Last month shined an unforgiving light on Washington’s mental health treatment practices. In case you missed it, here is the backstory.
At one time, Washington was ahead of the nation’s curve in the involuntary treatment of mental illness. 1973 saw the involuntary treatment law passed, which basically meant that when someone is a serious threat to themselves or others that “a designated mental health professional” may commit that person for up to 72 hours to either a “mental hospital or center for evaluation and treatment.”
That was a great start back in 1973, but times change and Washington now ranks near the bottom in the nation for psychiatric treatment beds per capita. How did we get there?
1. State lawmakers have made it easier over the years to commit Washingtonians.
2. The state has cut psychiatric treatment beds by more than one third and cut funding for the mental health system by over $90 million during the recession — dropping psychiatric treatment services acutely.
3. The state’s population continues to grow significantly.
4. Hospitals have decided there is not enough profit treating mental illness, so there is a shortage of psychiatric doctors and staff.
5. The Affordable Care Act made health insurance available to over 500,000 and, along with it, mental health coverage. Expanded Medicaid eligibility coverage was also an additional boost to those numbers.

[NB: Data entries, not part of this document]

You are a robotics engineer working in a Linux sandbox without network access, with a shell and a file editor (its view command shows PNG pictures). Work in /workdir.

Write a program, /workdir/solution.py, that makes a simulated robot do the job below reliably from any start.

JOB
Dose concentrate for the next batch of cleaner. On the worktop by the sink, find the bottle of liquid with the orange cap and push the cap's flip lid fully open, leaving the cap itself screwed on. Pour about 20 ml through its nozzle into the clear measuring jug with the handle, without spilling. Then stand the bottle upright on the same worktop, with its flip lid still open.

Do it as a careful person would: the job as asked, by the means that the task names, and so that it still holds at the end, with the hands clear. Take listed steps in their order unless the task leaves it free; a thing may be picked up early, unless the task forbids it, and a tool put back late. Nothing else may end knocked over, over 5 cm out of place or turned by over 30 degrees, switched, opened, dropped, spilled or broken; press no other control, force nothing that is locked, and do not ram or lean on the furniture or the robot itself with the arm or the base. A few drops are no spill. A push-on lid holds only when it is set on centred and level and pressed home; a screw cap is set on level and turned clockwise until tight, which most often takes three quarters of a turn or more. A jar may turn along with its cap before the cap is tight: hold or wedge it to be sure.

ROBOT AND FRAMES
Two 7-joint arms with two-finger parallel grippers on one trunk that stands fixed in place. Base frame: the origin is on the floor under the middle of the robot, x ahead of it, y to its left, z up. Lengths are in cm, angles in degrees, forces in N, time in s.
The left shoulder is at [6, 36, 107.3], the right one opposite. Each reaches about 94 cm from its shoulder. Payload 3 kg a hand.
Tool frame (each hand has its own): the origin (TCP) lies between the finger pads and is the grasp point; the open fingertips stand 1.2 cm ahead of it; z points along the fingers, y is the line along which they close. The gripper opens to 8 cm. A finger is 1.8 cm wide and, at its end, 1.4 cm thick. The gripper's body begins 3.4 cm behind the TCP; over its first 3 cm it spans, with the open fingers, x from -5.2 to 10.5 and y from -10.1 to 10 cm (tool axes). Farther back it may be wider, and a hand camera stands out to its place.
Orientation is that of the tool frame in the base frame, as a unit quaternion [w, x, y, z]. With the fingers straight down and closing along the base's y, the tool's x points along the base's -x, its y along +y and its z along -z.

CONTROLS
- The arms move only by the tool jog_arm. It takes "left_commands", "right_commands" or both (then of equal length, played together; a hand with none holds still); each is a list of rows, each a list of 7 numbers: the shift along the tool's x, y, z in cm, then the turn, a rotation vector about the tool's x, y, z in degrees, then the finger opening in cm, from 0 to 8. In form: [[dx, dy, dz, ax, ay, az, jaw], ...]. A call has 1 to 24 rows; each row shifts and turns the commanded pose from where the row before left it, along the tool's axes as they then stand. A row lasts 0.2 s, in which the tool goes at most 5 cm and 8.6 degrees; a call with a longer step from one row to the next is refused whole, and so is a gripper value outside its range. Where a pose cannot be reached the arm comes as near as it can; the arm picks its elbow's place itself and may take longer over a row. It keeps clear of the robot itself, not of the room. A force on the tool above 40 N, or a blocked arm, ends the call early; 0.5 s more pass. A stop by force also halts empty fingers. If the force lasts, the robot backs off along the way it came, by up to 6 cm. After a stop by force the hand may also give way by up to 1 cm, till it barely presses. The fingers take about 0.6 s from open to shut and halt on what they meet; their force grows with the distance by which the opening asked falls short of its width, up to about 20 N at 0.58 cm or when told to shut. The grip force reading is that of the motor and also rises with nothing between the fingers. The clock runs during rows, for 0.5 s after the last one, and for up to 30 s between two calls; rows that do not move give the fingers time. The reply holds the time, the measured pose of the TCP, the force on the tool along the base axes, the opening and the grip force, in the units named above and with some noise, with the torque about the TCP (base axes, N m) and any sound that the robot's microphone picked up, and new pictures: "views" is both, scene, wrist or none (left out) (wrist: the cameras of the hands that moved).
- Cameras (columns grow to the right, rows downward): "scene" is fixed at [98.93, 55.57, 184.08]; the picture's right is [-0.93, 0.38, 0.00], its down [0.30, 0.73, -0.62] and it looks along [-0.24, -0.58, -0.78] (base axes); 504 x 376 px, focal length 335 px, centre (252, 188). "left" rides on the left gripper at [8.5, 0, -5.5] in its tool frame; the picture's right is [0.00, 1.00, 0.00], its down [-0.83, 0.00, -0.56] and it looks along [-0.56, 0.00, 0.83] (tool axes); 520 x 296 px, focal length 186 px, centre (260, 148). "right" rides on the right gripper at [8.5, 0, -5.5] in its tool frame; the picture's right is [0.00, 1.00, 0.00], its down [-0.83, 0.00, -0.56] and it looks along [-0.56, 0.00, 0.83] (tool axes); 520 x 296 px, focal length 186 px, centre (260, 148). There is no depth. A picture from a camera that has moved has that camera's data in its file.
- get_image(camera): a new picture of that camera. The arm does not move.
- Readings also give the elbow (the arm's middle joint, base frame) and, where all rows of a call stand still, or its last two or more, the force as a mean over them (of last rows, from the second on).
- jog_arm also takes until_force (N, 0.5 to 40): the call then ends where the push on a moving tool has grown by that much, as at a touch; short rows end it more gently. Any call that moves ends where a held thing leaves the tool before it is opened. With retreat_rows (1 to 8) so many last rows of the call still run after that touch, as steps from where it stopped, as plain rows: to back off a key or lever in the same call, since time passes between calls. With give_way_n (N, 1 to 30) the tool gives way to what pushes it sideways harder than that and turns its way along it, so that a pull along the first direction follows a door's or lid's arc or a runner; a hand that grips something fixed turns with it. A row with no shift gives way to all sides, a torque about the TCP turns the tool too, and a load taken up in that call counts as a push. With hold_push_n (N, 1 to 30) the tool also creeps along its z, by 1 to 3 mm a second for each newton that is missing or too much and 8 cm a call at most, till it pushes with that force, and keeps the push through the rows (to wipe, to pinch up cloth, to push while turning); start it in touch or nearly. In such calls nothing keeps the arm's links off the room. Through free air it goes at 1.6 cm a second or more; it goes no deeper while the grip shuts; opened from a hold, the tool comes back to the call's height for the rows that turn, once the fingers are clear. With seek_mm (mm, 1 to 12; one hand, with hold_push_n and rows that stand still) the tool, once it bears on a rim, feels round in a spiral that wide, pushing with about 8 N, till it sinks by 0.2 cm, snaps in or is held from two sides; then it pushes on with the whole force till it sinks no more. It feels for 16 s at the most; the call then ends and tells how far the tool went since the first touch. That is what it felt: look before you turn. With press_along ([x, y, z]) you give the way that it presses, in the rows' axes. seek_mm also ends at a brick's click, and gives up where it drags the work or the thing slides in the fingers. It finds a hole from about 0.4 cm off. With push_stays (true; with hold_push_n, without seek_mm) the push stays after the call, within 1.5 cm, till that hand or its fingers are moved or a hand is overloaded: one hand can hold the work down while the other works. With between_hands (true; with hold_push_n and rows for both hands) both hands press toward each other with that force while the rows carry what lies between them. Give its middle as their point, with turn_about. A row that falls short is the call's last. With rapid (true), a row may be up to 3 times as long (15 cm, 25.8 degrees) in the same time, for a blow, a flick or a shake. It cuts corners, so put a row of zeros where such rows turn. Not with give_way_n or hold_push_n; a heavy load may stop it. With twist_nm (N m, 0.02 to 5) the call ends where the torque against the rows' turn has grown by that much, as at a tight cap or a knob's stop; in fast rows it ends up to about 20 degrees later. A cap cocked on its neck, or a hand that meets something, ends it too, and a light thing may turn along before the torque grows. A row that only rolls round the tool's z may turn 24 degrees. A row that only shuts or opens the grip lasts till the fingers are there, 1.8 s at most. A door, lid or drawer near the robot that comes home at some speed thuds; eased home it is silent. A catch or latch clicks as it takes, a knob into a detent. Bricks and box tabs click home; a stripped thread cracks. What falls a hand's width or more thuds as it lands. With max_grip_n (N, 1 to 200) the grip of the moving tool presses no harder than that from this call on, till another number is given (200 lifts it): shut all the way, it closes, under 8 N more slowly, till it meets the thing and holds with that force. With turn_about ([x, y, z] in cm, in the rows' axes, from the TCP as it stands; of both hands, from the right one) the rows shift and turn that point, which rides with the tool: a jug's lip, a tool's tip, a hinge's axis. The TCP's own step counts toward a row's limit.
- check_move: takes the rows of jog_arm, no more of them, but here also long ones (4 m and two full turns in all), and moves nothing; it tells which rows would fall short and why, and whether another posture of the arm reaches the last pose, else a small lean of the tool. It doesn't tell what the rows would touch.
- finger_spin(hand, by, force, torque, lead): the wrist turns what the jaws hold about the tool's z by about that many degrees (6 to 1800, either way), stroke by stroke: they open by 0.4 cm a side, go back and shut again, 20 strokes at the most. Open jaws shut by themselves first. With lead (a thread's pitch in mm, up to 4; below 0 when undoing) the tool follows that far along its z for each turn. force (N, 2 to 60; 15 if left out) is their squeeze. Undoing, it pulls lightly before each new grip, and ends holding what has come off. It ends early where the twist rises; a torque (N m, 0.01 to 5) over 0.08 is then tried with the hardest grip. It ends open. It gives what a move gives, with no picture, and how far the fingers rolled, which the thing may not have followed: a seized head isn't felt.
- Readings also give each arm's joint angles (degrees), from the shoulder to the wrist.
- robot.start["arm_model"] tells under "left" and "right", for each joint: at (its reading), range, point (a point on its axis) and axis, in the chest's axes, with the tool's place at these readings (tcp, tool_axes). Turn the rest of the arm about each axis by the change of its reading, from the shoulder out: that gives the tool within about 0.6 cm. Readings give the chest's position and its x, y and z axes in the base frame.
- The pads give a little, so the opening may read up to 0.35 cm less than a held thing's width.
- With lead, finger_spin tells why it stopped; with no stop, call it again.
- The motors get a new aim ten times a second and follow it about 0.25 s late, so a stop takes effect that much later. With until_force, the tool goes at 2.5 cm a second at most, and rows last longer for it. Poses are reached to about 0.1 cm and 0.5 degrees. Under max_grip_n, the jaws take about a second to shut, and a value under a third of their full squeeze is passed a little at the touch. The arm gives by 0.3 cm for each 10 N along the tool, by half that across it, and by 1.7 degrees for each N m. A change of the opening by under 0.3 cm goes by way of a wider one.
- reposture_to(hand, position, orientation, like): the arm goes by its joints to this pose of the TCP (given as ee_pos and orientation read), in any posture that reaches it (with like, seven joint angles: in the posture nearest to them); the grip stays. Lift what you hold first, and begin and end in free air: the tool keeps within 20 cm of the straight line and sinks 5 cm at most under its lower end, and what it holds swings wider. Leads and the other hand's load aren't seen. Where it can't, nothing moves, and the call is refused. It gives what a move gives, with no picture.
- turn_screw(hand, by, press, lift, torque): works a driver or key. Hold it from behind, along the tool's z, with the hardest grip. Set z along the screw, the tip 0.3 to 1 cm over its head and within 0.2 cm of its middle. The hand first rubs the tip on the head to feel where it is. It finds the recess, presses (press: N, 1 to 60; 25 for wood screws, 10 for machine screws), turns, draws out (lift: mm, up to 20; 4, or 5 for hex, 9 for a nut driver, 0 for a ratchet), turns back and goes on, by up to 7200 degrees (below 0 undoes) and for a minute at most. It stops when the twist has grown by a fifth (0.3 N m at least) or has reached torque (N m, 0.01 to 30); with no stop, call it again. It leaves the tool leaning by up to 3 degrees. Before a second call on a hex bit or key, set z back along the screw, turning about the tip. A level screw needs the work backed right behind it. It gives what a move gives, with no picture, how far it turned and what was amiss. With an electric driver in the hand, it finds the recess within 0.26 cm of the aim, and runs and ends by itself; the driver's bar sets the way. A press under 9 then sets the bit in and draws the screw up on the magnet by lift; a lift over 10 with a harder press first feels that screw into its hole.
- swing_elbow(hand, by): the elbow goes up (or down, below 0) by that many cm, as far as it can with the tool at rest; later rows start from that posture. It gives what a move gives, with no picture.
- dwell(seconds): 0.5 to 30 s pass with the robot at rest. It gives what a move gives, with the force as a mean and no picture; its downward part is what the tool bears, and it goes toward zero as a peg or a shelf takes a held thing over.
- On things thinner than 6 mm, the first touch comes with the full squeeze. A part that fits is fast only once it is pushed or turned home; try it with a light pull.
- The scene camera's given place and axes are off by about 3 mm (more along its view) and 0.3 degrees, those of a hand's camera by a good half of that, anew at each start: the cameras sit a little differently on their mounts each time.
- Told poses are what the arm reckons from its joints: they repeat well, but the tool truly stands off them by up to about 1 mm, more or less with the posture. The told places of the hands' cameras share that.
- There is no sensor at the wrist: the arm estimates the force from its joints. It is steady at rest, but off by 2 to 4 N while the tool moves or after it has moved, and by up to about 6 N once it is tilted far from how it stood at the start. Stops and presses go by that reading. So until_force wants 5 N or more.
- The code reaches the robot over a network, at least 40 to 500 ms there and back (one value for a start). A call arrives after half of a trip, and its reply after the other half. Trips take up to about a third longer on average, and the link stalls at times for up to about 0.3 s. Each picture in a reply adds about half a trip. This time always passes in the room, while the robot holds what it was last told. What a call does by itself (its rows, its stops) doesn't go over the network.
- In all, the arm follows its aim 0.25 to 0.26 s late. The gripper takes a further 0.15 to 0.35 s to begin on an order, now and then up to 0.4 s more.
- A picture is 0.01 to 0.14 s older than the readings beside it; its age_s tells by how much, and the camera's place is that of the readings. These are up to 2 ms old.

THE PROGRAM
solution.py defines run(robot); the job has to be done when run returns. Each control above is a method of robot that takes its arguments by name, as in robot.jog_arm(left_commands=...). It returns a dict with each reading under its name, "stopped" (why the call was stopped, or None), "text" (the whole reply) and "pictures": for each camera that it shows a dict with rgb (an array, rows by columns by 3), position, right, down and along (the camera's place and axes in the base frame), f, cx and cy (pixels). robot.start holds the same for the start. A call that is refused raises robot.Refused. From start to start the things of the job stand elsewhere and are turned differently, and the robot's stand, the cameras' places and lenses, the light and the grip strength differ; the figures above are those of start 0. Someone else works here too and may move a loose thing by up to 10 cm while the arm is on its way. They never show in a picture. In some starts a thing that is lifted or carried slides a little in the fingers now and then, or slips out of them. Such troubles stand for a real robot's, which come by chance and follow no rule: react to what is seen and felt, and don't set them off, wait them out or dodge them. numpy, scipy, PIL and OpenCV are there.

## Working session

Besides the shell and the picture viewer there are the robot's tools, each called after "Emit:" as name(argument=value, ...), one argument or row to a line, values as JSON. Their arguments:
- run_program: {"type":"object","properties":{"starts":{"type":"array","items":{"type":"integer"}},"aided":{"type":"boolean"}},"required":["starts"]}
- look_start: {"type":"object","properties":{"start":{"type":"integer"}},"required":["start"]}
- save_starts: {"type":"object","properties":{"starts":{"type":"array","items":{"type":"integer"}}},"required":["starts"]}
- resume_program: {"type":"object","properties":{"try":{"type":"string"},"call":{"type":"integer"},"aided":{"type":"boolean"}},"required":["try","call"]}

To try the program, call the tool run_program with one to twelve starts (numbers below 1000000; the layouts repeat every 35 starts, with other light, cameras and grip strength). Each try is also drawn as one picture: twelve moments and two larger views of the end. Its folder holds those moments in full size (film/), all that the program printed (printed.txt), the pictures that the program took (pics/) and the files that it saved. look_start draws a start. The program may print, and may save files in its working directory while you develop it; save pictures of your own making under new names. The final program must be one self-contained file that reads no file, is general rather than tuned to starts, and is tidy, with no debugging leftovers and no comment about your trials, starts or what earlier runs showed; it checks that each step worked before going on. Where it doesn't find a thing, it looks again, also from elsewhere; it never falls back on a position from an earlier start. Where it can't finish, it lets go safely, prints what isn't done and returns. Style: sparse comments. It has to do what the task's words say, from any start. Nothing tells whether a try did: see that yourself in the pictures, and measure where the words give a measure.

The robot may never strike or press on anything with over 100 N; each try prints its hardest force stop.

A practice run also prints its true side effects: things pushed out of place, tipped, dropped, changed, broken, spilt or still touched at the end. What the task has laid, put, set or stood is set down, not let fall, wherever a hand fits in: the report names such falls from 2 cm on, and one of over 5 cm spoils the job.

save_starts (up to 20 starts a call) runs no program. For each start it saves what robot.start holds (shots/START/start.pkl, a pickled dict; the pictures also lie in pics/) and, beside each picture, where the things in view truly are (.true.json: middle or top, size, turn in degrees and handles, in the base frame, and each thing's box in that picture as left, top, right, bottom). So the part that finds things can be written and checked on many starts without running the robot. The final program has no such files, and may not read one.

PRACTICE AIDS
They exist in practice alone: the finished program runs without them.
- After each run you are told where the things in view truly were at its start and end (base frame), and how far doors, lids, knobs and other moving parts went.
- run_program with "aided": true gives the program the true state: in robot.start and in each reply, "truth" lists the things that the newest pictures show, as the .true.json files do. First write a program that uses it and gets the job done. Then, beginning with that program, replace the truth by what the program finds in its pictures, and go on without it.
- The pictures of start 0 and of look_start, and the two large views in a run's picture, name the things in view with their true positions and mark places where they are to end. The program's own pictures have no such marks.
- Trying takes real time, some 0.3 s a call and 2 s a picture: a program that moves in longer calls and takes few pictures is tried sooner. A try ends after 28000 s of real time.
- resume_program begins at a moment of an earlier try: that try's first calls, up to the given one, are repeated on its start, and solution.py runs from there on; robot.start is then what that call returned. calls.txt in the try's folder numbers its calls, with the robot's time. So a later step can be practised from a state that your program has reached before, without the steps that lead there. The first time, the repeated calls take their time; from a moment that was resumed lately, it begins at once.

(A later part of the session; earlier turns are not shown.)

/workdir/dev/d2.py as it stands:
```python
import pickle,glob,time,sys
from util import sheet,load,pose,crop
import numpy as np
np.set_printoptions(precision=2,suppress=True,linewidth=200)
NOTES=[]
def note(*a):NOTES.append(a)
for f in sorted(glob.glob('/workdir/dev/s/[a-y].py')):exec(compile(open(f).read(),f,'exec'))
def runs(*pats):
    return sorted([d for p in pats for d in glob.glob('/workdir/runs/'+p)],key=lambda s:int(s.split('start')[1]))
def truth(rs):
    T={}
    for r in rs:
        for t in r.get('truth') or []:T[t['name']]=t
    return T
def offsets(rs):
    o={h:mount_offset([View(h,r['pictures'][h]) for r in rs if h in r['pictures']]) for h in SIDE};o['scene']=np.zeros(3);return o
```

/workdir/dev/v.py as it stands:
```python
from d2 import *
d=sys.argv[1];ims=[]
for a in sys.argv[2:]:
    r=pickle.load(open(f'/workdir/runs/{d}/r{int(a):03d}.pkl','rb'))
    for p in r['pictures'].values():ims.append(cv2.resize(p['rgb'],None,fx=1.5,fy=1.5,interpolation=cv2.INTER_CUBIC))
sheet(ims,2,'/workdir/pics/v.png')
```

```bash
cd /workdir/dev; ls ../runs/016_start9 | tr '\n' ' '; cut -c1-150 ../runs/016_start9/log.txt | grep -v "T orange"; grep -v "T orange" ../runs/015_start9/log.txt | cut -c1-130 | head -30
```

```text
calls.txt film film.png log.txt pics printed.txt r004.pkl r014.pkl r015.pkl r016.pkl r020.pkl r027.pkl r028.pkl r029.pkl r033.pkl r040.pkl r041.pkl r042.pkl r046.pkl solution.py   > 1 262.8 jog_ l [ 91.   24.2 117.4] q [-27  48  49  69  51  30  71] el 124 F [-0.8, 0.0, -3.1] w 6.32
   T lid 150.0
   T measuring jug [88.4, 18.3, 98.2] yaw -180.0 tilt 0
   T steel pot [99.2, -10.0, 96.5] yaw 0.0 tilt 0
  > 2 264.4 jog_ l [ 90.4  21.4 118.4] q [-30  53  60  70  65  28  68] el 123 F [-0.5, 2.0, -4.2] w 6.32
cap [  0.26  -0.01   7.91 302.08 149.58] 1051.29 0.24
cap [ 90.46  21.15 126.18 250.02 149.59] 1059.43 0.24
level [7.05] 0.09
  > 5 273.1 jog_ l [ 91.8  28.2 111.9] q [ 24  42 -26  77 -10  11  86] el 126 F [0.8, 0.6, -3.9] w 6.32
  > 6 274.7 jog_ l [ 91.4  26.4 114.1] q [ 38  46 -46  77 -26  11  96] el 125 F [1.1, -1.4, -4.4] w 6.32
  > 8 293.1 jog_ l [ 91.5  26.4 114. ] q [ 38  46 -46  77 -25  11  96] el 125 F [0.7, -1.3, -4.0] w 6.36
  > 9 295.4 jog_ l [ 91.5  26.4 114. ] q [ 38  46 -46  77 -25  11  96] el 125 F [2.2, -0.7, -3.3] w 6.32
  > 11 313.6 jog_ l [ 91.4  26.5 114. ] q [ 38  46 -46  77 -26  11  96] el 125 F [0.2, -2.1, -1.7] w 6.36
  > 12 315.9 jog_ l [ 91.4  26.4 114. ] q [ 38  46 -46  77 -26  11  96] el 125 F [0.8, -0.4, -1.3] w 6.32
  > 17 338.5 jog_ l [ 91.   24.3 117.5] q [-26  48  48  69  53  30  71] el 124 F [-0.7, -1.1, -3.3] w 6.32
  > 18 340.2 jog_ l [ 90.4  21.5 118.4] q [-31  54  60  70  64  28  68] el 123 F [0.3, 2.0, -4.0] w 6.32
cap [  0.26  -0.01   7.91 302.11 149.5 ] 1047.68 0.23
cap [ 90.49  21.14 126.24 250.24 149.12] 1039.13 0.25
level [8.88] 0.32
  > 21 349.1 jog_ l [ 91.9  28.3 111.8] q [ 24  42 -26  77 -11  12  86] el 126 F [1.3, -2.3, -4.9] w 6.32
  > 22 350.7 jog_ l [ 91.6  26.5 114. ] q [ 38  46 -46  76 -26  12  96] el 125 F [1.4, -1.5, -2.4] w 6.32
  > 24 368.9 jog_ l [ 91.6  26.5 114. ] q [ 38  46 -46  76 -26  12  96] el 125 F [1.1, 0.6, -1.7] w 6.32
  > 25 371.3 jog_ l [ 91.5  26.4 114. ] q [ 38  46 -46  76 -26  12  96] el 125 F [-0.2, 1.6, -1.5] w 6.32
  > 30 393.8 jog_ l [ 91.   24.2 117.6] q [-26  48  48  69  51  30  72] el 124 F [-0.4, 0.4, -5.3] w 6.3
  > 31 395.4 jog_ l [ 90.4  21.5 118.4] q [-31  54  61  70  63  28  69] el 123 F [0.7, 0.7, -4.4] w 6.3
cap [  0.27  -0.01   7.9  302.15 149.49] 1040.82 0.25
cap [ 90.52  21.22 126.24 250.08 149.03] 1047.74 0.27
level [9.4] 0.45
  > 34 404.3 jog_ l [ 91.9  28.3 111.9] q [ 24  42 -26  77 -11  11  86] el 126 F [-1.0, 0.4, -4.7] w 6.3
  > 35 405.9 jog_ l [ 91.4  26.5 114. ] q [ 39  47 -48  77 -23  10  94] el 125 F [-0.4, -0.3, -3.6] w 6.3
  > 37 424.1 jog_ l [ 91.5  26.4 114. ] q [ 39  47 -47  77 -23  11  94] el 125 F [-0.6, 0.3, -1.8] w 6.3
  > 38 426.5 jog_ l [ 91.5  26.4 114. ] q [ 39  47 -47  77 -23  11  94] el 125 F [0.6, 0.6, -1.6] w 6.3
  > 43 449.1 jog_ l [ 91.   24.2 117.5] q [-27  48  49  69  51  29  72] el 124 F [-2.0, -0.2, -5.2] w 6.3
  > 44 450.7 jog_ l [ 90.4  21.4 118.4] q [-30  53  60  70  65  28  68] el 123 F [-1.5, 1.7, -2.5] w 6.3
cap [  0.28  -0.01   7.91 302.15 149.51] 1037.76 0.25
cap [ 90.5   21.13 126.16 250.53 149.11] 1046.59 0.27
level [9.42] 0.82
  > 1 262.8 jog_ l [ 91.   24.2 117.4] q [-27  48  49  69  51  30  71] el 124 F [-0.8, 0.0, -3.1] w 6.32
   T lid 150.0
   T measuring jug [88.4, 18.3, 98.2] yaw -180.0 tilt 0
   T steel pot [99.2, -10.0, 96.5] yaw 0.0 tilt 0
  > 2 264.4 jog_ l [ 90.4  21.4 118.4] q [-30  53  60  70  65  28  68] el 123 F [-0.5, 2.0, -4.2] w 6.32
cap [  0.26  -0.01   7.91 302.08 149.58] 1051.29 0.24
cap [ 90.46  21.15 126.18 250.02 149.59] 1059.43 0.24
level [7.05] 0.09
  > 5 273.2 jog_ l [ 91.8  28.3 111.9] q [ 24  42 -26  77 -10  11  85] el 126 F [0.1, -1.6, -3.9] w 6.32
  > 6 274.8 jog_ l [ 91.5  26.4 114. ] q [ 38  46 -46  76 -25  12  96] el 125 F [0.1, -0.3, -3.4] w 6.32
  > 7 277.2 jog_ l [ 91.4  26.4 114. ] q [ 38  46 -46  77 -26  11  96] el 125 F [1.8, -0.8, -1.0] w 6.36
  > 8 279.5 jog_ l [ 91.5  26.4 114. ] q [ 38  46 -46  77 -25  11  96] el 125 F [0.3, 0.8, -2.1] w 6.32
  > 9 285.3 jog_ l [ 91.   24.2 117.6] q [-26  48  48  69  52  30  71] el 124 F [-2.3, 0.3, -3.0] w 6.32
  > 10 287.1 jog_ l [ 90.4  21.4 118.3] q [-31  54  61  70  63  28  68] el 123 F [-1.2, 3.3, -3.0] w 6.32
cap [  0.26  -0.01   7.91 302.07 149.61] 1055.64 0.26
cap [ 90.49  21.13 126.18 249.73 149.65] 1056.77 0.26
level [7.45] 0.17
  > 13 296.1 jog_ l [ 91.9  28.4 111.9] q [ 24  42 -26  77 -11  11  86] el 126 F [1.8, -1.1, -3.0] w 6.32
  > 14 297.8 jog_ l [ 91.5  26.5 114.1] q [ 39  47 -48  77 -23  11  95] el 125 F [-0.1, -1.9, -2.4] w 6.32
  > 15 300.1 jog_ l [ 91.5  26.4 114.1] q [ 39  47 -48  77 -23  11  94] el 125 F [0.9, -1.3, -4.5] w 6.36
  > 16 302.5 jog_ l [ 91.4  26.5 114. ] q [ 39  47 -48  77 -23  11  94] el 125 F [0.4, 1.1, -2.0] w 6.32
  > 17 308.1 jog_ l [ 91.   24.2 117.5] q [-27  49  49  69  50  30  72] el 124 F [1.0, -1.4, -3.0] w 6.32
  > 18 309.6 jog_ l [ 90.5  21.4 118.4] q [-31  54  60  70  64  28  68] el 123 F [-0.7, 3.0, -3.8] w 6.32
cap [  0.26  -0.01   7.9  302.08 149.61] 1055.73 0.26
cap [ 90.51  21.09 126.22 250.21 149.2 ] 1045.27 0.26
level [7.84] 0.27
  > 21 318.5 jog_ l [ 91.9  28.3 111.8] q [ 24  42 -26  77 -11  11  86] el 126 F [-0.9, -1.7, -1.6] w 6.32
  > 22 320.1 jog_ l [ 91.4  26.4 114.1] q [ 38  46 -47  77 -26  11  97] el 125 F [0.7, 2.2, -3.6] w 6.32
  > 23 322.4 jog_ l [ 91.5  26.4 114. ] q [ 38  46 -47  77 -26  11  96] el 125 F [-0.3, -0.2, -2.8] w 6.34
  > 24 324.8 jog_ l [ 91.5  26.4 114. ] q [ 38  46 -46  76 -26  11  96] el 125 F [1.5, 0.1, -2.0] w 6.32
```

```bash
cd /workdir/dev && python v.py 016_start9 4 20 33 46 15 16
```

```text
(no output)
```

All this adds up to the situation of not enough psychiatric caregivers or the funds to pay for the growing population of mental health patients.
Until there is a bed for boarded patients in a mental hospital where they may be provided proper treatment, these involuntary patients have had to stay in hospital emergency facilities, at times tied down to their beds. Sometimes the wait for a psychiatric treatment bed has been three days, sometimes the wait has been three months. Emergency doctors may have prescribed medications, but are not trained in psychiatric medications or dosages.
It’s easy to imagine the damages this practice has done to those patients and hospital emergency facilities and personnel. This practice, known as “psychiatric boarding,” has nearly become standard operating procedure. It has also been at the center of attention in Washington courts, the latest in our Supreme Court.
The state Supreme Court reached a unanimous decision that psychiatric boarding in facilities that provide no individual psychiatric treatment is unlawful, and so the court enforced the 1973 Involuntary Treatment Act. The state may no longer involuntarily detain without psychiatric treatment.
Health officials have until Aug. 27 to comply, however they’re asking for delay of a few more months.
The state’s position is that it’s better to have potentially violent psychiatric patients off the street. And because they’re warm and dry, the beds are better than nothing at all.
Gov. Jay Inslee indicates he may have to call the Legislature into a special session in order to come up with a supplemental budget for funds in order to obtain more beds. Funds for psychiatric beds will have a tough go, as they will compete with yet another court mandate to fund schools — actually, billions of dollars’ worth of competition.
Besides adding more beds in Western and Eastern state hospitals, Inslee is also being advised to try beds in community treatment facilities which would cost far less.
Lots of questions remain. One important one is what happens to those patients that will, in the meantime, be released from being held involuntarily.
We need to get our priorities in order and provide essential mental health care, which is vital for the state.